In specifying your locale, you begin with the two letter or three letter lowercase language code specified in the ISO-639 standard (http://www.loc.gov/standards/iso639-2/); the optional four-letter script code follows the language code as specified in the Unicode ISO 15924 Registry (http://www.unicode.org/iso15924/iso15924-codes.html); and finally the specific country where the language in question is used is specified by two-letter, uppercase codes as specified in the ISO-3166 standard (http://www.iso.org/iso/country_codes/iso_3166_code_lists/english_country_names_and_code_elements.htm).
MySQL & ICU works theoretically, but so far no one has indicated they have actually gotten it to work in practice.
For details on sorting Dzongkha and Tibetan Unicode in MySQL through a Custom Collation, see MYSQL Tibetan Collation. This seems a better method than dragging in the whole ICU library and is easy to modify.
MS SQL Server running on Vista should also have proper Tibetan collation - but that limits you to using an MS Windows server.
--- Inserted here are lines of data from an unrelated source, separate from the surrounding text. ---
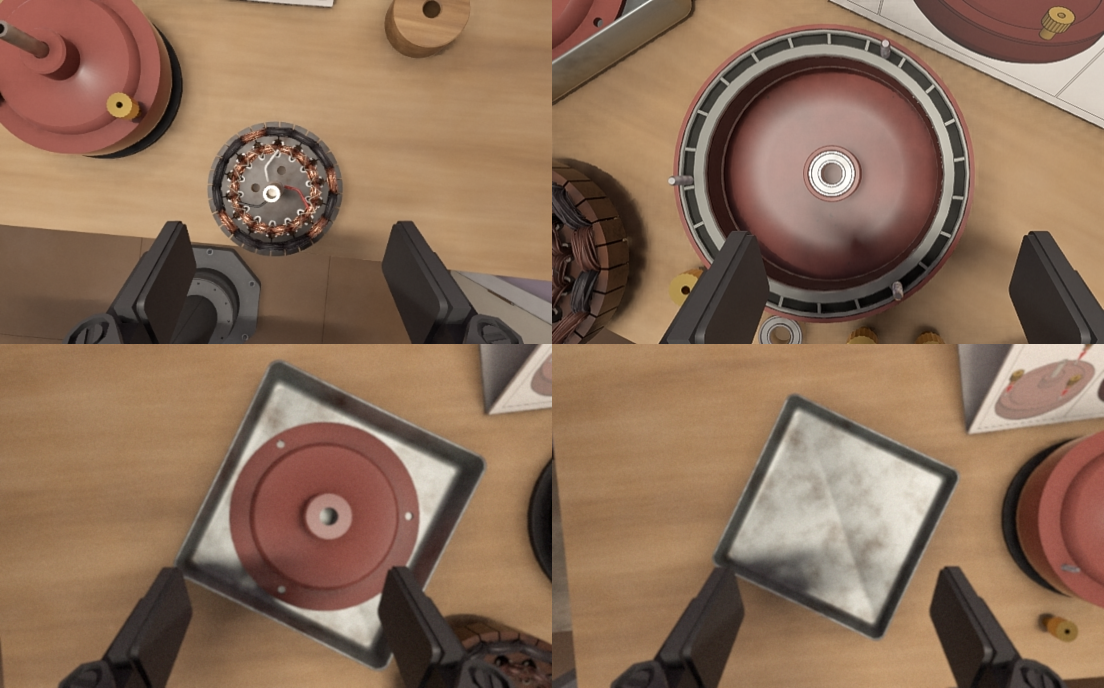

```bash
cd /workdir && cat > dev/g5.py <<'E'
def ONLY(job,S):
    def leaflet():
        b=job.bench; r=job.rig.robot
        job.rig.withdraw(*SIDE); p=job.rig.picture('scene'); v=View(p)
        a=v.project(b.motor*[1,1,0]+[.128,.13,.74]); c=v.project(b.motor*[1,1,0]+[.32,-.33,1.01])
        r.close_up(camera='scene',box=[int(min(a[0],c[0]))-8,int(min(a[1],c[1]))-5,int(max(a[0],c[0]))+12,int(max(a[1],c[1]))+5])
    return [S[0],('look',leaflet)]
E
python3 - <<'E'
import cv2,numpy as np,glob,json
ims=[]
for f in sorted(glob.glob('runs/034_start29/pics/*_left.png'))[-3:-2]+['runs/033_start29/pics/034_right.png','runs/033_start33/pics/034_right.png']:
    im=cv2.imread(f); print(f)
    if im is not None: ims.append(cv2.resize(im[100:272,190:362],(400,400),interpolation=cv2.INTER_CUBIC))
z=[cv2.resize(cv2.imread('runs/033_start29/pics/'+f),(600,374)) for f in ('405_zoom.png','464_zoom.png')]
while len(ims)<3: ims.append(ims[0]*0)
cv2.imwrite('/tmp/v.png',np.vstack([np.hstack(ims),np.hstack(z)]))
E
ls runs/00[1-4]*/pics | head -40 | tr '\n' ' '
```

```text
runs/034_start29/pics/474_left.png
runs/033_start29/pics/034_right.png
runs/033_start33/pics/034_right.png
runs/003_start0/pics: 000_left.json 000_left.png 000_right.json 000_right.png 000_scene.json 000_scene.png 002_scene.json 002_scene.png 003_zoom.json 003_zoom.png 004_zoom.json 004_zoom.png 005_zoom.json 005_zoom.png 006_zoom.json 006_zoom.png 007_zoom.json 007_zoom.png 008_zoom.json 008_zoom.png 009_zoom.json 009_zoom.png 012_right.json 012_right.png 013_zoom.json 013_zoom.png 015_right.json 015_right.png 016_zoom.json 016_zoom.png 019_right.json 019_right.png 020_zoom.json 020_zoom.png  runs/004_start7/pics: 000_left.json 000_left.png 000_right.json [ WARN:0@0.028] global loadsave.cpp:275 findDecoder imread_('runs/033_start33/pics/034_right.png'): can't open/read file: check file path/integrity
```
Mimer SQL from Sweden has had excellent integrated Unicode support for years and has versions which run on well every operating system. They have supported Tibetan since 2004. See:
Non-commercial projects receive a free license for Mimer SQL. It should also be noted that it said to work fine with Ruby on Rails applications (see http://rubyforge.org/projects/ar-mimer).
It is disconcerting that you still need an add-on or a patch to get Postgres to provide proper language specific collation some other database management systems have supported this without any add-ons for ten years. This functionality should really be part of the normal build.
There is wrapper (pg_collkey) for PostgreSQL that allows you to apply UCA/ICU collation to UTF-8 strings. see: http://www.flexiguided.de/publications.pgcollkey.en.html. Its creator is Jan Behrens, who can be contacted by using the CONTACT form on the web site.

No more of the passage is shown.